It’s Friday it should be good day I should have that Friday feeling but no. I feel crap. All because of one stupid thing.
I’d like to think I’m a nice person. I’m always polite, I like to think I’m kind and thankful. I’d like to think I’m considerate and grateful. I’d like to think I’m friendly and honest. I’d like to think I’m all those things. But I don’t think I am.

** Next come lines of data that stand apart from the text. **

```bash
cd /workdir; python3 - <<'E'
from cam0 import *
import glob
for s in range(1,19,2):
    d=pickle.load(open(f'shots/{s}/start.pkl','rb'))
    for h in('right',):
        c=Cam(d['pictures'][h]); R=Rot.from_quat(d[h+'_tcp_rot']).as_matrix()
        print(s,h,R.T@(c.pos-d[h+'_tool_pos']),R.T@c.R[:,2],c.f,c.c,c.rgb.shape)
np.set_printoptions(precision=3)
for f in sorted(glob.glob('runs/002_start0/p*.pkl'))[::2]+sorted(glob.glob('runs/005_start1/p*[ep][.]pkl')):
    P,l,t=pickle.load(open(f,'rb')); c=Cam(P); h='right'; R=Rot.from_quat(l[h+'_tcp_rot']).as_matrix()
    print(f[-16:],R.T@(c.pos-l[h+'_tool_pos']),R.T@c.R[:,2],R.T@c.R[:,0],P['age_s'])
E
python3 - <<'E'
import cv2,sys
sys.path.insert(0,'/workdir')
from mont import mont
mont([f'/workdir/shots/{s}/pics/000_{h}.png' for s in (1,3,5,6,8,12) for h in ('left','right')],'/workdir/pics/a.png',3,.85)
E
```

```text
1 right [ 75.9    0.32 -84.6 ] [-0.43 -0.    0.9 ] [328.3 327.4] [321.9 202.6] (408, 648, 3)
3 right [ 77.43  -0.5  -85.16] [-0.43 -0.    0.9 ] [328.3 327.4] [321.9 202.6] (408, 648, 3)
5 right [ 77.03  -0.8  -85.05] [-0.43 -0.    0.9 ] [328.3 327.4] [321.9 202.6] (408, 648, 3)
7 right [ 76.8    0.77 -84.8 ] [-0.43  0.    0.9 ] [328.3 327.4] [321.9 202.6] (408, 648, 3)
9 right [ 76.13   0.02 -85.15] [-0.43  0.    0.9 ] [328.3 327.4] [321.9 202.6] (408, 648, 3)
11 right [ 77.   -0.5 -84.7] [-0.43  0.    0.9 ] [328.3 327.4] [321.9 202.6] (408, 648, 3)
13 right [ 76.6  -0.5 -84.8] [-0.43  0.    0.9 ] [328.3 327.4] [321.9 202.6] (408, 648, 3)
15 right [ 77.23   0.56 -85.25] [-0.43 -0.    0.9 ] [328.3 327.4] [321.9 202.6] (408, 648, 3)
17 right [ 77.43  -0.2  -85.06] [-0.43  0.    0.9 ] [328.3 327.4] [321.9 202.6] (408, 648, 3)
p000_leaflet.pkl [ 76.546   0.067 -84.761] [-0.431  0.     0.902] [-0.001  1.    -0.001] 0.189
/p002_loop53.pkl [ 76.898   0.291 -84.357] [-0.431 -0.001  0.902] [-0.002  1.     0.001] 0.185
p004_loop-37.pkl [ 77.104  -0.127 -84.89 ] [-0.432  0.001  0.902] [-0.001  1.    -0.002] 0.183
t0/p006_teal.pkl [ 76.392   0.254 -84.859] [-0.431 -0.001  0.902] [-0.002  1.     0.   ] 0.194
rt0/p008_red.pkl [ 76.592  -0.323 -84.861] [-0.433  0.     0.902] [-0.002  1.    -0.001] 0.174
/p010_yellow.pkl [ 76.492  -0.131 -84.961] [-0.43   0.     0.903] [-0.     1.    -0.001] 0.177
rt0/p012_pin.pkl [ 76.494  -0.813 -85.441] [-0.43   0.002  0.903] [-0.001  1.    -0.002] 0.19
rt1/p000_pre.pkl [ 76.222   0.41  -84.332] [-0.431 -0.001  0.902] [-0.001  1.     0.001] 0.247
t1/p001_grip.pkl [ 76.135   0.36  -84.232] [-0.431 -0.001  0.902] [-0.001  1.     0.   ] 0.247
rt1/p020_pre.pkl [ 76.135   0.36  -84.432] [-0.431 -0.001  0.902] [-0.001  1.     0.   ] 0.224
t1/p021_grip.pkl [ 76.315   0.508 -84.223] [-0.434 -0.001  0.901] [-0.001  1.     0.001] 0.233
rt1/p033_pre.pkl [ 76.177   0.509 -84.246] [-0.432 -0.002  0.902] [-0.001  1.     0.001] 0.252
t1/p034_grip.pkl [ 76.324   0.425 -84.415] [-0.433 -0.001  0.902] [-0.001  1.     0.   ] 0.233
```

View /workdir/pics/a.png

Several things make me think otherwise. I have only one friend. People always cut me out of there life they leave me behind and forget about me. Even to this day this happens. I’m 27 years old and feel like I’m back in school. Yet again I’m left behind and ignored. Therefore if this is still happening after 27 years surely I’m not nice and kind. I’m the underlying factor so it must be me. I must be a horrible person no one wants to be my friend. Then there’s the guilt I feel. I feel like all of this is my fault. Like it’s karma. Maybe I am a horrible person. I feel responsible I feel this is my fault. I’m worthless of life, I’ve said some nasty things (like everyone does in the heat of the moment) maybe I didn’t say thank you enough maybe I didn’t show how grateful I was for everything maybe I’m not the best daughter I could be. Maybe I’m too ugly for people to be my friend. Maybe I am just a nasty person.
If I am a nasty person it would explain everything. It would explain why I’m lonely it would explain why I am ill. It would explain why people always cast me aside me it would explain why I’m single it would explain everything . There is no other explanation for all of this. If I was nice then surely I would have friends. My mum and dad would be proud of me. I wouldn’t be ill. I wouldn’t be single. I wouldn’t feel the way i do. Maybe I didn’t do enough, show my appreciation enough. Say thank you enough. Maybe I dint say the right things to people. Maybe I’m not polite. Maybe there embarrassed to me seen with someone so ugly. Maybe they think I’m rude. Maybe my shenrss comes across as rude. Maybe everyone is just better than me and they don’t need me or want. There must be something for people to always leave me behind. Boyfriends always blame me. Four ex’s in 5 years. That says something. Clearly I’m not nice or loving I wouldn’t have four ex’s otherwise. One friend in 27 years. Surely I’m not nice otherwise I’d have more than one friend. What is so wrong with me.
It’s me. It’s all me. Everything is me. My fault. Me. I’m to blame. Me. Horrible ugly fat me. I’m nasty I’m awful. I’m a poor excuse of a human being. It’s all me.